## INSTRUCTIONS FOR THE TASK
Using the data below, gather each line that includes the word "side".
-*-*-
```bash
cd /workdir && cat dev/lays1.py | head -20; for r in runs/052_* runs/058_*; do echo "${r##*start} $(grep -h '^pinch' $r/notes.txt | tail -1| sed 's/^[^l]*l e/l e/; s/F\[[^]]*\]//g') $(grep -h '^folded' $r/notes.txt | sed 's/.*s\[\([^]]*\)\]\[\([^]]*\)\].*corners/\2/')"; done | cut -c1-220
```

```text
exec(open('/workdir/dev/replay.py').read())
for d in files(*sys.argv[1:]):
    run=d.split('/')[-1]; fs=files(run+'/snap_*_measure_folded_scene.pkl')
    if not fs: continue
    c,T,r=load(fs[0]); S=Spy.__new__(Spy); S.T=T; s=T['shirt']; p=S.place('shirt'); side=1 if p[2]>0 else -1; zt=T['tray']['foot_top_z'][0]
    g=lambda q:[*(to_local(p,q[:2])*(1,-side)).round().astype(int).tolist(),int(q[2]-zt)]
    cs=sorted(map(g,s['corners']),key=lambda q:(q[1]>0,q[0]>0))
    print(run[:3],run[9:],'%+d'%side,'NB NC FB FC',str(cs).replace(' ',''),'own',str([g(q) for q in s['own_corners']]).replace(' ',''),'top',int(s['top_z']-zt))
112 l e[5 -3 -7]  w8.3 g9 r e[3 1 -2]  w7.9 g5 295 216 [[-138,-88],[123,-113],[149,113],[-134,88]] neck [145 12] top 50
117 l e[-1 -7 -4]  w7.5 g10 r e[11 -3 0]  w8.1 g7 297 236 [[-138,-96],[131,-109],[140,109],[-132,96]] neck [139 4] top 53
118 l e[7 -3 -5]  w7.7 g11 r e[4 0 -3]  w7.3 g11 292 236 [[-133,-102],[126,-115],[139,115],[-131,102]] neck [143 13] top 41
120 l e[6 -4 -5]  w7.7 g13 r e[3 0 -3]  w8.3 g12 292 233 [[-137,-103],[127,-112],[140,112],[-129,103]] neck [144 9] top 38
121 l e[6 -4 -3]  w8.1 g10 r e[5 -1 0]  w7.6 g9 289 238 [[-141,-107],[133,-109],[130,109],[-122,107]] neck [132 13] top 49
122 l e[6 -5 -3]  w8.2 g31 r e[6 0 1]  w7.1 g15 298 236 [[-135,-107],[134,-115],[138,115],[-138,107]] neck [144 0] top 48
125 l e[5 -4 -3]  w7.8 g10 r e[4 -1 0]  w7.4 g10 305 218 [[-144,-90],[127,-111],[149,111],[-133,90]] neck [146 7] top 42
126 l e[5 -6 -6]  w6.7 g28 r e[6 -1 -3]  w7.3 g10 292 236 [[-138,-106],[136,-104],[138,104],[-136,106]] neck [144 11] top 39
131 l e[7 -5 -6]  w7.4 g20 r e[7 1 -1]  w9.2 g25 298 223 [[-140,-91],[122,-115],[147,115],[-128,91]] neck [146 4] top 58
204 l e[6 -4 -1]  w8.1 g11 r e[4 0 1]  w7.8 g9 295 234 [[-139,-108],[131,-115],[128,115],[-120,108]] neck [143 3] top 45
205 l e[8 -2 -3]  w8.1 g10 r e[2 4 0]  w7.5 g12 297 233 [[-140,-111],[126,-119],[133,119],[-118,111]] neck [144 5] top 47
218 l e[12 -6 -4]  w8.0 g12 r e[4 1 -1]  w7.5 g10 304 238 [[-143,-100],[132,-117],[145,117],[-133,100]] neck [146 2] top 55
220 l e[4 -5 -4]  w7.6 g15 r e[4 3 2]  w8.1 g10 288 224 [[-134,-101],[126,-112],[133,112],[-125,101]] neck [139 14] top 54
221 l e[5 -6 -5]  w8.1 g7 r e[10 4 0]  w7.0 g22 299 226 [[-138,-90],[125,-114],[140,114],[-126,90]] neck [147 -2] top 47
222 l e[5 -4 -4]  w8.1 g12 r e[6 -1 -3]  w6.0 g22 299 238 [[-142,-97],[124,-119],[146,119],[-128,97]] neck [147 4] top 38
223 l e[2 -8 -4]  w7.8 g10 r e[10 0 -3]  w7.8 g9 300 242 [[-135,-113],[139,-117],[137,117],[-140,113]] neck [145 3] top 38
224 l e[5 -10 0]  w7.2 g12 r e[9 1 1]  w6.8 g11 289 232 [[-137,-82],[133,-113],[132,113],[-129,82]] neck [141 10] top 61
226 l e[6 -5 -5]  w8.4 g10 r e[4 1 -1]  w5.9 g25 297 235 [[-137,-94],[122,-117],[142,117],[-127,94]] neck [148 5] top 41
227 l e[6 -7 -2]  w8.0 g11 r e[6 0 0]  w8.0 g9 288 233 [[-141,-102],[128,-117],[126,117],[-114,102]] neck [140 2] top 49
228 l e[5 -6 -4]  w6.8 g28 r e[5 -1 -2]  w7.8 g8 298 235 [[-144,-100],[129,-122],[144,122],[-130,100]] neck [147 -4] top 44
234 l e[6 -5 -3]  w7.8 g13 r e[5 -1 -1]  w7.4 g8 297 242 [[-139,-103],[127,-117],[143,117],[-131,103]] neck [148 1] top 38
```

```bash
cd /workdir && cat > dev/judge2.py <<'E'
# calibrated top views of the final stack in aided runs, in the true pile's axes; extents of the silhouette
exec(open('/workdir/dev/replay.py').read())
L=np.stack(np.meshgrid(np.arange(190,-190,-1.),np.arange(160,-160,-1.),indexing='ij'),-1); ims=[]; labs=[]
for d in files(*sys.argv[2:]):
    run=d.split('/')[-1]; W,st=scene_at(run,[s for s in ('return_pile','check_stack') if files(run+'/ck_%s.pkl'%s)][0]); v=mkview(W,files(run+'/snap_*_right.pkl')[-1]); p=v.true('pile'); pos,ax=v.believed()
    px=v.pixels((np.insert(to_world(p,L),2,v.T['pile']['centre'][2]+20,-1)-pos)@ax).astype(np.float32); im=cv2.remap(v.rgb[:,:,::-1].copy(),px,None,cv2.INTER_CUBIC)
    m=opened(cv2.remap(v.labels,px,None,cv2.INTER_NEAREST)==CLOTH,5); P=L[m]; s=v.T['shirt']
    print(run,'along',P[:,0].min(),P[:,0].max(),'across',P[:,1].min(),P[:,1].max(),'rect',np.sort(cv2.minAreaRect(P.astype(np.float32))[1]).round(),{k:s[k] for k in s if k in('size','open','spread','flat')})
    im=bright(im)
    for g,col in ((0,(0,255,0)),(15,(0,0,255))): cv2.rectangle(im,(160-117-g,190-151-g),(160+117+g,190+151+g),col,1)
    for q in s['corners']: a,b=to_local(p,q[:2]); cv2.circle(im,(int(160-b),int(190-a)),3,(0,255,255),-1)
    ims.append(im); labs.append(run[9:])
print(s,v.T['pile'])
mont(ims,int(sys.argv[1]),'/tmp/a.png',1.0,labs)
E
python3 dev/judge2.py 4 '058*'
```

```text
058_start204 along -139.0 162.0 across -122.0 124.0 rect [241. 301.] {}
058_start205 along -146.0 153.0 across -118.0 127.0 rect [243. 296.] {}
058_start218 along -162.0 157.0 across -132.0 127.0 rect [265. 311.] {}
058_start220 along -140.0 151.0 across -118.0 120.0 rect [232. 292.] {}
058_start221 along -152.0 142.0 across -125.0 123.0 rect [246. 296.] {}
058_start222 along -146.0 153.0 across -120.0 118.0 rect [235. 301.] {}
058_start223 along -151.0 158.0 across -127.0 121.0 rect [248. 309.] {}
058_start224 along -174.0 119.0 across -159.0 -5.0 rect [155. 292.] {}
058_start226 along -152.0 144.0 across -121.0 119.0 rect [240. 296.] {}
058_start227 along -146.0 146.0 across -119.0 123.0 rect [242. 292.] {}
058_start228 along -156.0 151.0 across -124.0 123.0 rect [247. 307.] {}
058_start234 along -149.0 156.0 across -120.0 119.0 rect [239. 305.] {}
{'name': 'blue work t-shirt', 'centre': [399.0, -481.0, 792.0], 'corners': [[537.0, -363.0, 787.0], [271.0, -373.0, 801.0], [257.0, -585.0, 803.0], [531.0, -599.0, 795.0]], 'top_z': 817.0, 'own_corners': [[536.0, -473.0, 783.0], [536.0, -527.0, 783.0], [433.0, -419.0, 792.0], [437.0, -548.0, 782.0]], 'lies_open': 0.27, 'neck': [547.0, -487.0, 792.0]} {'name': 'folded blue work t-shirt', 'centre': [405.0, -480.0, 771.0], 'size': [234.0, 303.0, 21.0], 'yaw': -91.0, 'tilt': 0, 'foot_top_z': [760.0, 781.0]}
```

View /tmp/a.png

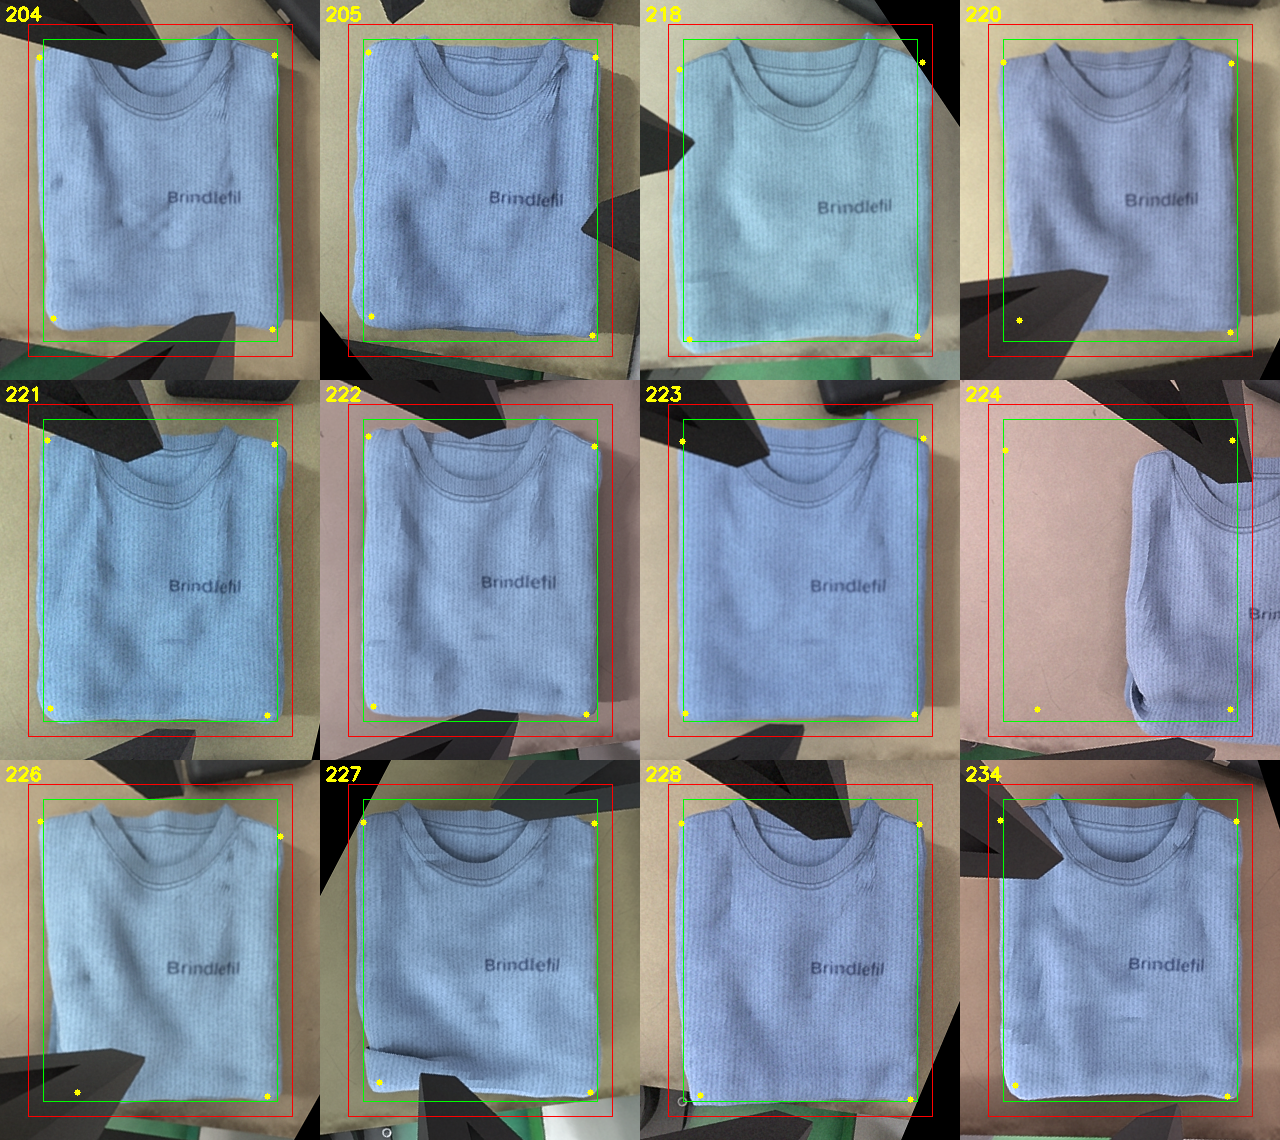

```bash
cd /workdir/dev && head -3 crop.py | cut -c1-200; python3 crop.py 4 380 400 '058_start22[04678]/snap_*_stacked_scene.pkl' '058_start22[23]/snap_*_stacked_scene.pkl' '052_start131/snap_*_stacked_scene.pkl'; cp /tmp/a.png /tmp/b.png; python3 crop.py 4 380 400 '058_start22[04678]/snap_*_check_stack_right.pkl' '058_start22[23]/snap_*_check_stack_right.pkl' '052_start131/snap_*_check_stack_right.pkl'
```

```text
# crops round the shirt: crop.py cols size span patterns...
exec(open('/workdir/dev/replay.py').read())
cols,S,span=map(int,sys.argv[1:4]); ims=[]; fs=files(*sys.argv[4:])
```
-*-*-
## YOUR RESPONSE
    c,T,r=load(fs[0]); S=Spy.__new__(Spy); S.T=T; s=T['shirt']; p=S.place('shirt'); side=1 if p[2]>0 else -1; zt=T['tray']['foot_top_z'][0]
    g=lambda q:[*(to_local(p,q[:2])*(1,-side)).round().astype(int).tolist(),int(q[2]-zt)]
    print(run[:3],run[9:],'%+d'%side,'NB NC FB FC',str(cs).replace(' ',''),'own',str([g(q) for q in s['own_corners']]).replace(' ',''),'top',int(s['top_z']-zt))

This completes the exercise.